Sci Rep
Department of Cardiovascular Medicine, Graduate School of Medicine, The University of Tokyo, Tokyo, Japan.
Published: December 2017
Dilated cardiomyopathy (DCM) is a primary cause of heart failure, life-threatening arrhythmias, and cardiac death. Pathogenic mutations have been identified at the loci of more than 50 genes in approximately 50% of DCM cases, while the etiologies of the remainder have yet to be determined. In this study, we applied whole exome sequencing in combination with segregation analysis to one pedigree with familial DCM, and identified a read-through mutation (c.2459 A > C; p.*820Sext*19) in the myosin light chain kinase 3 gene (MYLK3).
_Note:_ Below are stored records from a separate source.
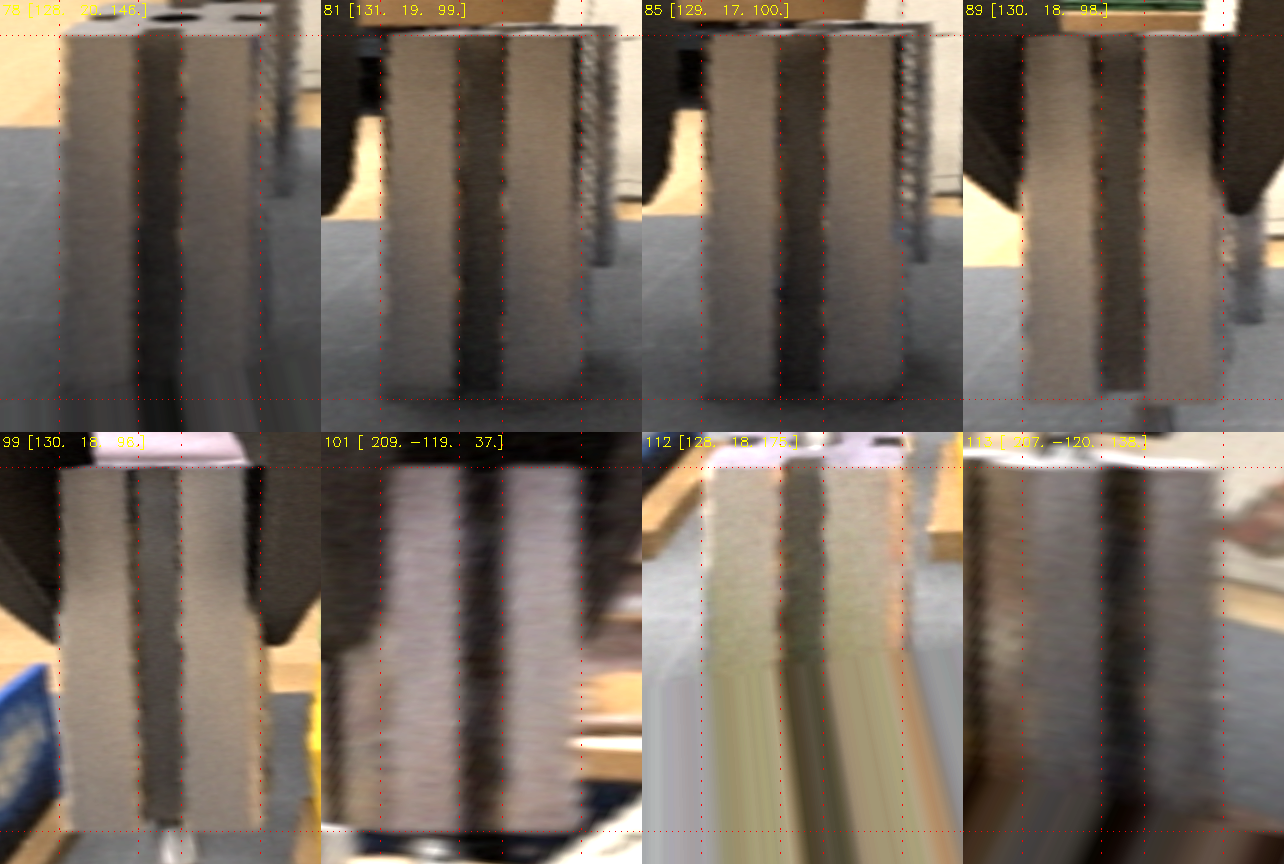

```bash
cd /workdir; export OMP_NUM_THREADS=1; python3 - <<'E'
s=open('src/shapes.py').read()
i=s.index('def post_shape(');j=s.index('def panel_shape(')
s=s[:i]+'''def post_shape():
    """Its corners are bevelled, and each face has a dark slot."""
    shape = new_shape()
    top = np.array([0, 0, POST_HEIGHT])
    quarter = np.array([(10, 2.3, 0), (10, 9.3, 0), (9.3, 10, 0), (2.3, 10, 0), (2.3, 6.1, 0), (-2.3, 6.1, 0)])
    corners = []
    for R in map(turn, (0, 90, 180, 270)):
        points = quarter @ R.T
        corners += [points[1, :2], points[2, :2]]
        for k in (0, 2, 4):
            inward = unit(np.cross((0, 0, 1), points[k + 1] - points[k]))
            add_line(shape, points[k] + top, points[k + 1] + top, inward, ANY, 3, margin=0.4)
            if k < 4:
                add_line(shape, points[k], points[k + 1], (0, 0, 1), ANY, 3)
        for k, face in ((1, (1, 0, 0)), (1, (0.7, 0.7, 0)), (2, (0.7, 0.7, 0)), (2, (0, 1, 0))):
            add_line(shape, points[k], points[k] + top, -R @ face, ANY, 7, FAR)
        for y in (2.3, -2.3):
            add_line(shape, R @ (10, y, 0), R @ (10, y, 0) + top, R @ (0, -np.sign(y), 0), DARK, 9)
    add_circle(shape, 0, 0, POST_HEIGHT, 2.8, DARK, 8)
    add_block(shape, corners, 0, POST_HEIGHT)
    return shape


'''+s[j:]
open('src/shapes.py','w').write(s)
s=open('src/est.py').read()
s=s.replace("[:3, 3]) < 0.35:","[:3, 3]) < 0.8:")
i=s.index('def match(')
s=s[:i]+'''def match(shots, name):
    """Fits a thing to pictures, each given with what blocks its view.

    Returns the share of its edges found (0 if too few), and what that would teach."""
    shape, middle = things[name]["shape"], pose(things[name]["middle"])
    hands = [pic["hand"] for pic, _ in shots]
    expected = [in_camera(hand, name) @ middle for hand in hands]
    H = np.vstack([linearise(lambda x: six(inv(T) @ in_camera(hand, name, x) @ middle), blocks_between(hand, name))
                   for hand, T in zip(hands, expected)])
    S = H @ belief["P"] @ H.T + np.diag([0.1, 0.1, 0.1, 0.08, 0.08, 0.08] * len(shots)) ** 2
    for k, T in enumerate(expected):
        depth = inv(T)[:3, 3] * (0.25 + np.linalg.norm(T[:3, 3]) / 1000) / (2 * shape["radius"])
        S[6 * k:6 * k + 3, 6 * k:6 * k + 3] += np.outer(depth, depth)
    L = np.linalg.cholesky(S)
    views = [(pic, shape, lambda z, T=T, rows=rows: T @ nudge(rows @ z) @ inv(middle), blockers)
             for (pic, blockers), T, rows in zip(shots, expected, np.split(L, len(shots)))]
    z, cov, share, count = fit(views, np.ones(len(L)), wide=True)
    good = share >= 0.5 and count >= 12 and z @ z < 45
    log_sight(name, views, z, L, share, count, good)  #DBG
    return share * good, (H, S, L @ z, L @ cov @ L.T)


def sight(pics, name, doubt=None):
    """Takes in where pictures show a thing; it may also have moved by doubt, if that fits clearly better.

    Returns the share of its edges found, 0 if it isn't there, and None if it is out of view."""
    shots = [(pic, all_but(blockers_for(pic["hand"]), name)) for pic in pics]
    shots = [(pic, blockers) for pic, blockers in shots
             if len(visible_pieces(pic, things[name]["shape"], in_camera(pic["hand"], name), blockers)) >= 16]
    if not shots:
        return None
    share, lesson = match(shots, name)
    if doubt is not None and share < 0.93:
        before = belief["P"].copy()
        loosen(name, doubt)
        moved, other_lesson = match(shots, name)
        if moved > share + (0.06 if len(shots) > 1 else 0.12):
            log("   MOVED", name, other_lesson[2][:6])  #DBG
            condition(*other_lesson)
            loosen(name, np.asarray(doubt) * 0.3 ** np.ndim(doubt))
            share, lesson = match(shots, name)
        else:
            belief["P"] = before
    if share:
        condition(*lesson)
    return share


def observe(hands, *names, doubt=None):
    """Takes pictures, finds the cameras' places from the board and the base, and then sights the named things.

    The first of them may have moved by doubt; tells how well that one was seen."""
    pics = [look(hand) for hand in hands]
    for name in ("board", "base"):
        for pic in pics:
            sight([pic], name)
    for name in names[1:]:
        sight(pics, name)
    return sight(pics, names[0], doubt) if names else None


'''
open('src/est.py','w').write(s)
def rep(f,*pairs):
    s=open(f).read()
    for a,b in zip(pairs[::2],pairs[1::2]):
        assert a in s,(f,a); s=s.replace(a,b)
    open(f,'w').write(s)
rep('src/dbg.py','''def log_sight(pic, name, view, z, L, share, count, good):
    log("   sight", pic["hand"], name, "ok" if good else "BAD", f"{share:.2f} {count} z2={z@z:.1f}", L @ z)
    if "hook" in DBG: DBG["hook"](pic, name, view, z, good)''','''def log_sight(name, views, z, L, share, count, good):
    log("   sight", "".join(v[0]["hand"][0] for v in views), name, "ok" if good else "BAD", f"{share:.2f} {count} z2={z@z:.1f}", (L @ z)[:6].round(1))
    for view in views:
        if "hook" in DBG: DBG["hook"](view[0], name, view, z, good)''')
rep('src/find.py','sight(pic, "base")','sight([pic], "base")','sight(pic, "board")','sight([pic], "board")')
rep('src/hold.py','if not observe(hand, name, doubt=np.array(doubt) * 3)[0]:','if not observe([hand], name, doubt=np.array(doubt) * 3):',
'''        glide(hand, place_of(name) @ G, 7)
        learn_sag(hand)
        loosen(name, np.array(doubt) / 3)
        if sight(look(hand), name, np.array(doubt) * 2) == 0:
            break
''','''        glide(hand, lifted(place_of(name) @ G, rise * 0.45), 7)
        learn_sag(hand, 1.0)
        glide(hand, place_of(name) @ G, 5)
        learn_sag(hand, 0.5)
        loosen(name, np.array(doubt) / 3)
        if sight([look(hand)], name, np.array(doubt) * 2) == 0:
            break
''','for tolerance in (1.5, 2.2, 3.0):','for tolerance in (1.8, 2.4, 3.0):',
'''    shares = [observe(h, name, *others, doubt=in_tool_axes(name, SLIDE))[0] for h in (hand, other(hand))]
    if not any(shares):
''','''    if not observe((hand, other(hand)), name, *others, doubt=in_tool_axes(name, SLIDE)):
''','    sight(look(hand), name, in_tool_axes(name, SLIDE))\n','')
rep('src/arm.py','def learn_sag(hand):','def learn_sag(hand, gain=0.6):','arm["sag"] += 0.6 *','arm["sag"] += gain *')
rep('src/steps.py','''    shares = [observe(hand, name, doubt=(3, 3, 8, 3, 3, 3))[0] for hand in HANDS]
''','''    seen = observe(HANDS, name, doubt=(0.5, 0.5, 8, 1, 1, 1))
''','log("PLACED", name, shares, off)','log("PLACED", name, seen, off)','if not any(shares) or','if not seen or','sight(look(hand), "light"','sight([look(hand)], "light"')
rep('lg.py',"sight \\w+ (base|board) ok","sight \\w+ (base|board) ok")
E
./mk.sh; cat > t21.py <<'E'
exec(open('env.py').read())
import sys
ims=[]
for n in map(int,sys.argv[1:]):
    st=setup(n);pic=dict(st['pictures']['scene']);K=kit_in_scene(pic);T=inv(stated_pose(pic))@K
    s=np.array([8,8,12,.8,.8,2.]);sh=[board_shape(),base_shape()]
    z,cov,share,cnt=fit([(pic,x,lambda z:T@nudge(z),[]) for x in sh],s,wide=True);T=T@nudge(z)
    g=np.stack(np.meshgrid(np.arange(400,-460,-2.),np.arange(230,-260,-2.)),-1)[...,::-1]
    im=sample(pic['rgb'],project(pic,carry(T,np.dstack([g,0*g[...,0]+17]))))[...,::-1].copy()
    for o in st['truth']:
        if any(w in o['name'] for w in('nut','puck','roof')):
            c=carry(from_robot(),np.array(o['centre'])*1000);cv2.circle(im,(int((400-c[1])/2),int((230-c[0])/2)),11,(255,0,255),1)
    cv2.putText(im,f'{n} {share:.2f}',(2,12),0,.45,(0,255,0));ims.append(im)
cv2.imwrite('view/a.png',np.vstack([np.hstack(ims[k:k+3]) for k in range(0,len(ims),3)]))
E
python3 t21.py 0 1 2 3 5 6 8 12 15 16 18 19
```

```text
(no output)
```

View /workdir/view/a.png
We then conducted MYLK3 gene screening of 15 DCM patients (7 familial and 8 sporadic) who were negative for mutation screening of the previously-reported cardiomyopathy-causing genes, and identified another case with a MYLK3 frameshift mutation (c.1879_1885del; p.L627fs*41). In vitro experiments and immunohistochemistry suggested that the MYLK3 mutations identified in this study result in markedly reduced levels of protein expression and myosin light chain 2 phosphorylation. This is the first report that MYLK3 mutations can cause DCM in humans. The clinical phenotypes of DCM patients were consistent with MYLK3 loss-of-function mouse and zebrafish models in which cardiac enlargement and heart failure are observed. Our findings highlight an essential role for cardiac myosin light chain kinase in the human heart.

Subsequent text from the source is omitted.